Published:Wednesday | July 5, 2017 | 12:00 AMOrantes Moore
Minister of Education, Youth, and Information Ruel Reid speaking at a school-leaving exercise at Belfield Primary School, near Highgate, St Mary.
The graduating class at Belfield Primary School in St Mary.
The marching band at Prospect College performing for guests at the semi-military boarding school’s annual graduation ceremony in Prospect, St Mary, last week Saturday.

Education minister Ruel Reid made two special appearances in St Mary last week, having agreed to deliver keynote speeches at the graduation ceremonies for students at Prospect College and Belfield Primary School.

Speaking on Thursday to more than 200 proud parents and well-wishers in Belfield, Reid praised the graduating class' most improved student, Rushard Pike, and urged new parents to ensure their children are school-ready and able to absorb 21st-century learning methods, which include a communications-focused assessment, the Primary Exit Profile, which is scheduled to replace the Grade Six Achievement Test (GSAT) in 2019.

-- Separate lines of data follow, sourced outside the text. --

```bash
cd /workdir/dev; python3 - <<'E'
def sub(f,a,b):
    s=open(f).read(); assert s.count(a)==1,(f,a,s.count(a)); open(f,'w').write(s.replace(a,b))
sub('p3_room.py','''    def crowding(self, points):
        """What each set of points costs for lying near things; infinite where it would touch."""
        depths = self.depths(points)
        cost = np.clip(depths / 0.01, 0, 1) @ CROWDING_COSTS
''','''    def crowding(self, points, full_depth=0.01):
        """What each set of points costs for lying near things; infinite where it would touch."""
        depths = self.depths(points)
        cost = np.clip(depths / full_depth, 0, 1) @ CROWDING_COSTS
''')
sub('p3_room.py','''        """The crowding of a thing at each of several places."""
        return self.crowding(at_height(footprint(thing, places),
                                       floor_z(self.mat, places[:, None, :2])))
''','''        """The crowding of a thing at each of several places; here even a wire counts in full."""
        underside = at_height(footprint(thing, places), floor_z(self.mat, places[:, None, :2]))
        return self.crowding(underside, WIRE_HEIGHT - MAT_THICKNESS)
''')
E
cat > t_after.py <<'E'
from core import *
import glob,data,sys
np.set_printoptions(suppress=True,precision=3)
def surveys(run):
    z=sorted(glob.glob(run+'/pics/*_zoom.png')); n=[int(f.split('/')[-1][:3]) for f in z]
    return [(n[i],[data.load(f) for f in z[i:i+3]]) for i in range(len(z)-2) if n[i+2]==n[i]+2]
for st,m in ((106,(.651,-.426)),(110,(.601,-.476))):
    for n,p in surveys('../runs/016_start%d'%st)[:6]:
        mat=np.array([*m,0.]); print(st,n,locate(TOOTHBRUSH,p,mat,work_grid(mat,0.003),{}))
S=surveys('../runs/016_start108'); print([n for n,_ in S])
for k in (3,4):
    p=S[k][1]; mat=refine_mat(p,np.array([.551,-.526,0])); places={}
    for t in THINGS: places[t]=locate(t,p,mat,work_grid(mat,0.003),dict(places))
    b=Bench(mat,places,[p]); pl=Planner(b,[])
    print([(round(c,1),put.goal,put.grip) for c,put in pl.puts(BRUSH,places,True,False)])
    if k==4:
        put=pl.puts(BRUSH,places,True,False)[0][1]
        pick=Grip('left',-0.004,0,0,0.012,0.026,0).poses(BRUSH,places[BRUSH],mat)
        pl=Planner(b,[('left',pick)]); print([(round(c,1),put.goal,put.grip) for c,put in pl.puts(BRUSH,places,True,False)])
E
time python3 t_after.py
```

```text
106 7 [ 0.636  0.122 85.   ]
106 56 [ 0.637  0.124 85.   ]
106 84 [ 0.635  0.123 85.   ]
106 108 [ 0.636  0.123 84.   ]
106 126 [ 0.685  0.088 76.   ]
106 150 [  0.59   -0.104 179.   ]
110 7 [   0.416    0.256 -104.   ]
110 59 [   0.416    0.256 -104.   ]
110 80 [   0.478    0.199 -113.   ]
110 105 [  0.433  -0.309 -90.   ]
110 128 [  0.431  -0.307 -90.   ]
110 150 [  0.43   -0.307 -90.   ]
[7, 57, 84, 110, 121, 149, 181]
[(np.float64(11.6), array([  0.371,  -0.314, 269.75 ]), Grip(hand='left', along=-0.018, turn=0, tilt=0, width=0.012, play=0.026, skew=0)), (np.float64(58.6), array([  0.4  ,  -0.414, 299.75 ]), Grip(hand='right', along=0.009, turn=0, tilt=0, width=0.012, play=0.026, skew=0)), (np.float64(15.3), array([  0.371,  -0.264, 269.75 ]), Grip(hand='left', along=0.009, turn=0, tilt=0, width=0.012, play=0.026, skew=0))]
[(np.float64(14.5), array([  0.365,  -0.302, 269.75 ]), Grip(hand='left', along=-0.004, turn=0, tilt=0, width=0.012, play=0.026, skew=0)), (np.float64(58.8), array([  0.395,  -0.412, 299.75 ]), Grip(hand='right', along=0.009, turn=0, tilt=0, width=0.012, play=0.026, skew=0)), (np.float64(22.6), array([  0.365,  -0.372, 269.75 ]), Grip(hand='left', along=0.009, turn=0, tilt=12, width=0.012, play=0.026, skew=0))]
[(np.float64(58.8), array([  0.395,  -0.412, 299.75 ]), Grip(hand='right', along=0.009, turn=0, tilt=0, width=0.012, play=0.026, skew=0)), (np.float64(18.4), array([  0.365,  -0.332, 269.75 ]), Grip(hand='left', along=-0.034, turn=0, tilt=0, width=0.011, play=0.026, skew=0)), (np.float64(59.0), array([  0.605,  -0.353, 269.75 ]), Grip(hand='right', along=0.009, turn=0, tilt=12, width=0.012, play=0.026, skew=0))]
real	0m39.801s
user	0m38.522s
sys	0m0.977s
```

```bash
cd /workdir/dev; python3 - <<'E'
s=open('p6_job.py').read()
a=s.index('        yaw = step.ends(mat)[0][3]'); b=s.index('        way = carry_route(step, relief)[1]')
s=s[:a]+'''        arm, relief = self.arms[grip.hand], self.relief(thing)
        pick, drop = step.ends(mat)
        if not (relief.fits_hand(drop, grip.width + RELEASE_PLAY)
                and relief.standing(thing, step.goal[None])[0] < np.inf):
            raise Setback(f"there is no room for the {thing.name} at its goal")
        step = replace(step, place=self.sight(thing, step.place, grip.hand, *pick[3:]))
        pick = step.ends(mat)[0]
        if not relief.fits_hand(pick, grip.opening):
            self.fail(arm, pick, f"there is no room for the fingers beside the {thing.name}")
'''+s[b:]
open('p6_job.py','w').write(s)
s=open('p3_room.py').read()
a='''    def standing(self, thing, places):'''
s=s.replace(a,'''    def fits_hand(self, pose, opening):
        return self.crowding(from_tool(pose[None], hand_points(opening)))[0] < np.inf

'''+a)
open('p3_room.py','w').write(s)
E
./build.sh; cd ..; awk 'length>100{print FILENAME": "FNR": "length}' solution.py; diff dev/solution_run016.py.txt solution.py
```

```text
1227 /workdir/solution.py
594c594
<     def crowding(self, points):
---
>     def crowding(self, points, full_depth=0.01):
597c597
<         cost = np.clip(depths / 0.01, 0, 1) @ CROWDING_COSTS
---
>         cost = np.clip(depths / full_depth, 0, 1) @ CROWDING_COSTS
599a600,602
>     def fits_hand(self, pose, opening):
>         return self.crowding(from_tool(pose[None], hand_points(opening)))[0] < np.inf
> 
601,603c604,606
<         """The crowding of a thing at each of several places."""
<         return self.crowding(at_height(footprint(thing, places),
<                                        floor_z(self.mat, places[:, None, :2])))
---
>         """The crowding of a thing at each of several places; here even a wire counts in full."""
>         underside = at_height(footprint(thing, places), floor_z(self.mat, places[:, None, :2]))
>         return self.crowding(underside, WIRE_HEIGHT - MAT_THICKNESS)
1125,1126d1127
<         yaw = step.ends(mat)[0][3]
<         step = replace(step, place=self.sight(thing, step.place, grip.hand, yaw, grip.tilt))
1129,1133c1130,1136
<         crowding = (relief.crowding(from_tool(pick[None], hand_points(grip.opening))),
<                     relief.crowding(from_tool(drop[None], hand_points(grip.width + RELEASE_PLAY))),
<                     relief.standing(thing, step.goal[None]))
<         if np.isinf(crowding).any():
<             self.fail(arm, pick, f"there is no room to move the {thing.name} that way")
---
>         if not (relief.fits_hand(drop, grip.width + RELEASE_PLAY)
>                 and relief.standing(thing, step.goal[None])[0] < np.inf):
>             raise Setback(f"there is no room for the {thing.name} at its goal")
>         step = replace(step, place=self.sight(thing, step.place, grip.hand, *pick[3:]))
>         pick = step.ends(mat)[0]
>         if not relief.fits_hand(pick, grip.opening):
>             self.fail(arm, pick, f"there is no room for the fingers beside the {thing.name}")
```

Following the graduation ceremony at Prospect College two days later, the minister of education, youth, and information said there was much to celebrate about both of the learning facilities he had visited.

He told Rural Xpress: "There's a lot of excitement in education and we're trying to ensure that all our youth get an equal opportunity for quality education. I like to visit all the institutions as much as I can to encourage them and really see for myself what they are doing, so that we can replicate best practices.

"Belfield was a quite interesting place because the community and parenting support is fantastic and the school is doing very well. Their GSAT maths was 87 per cent, which is very good, and we'll be assisting them in developing their information and communications technology lab. And, of course, Prospect College is in a class by itself. Earlier, I spoke of how we can use some of their best practices, such as the disciplinary culture, in our plan for other and new education institutions."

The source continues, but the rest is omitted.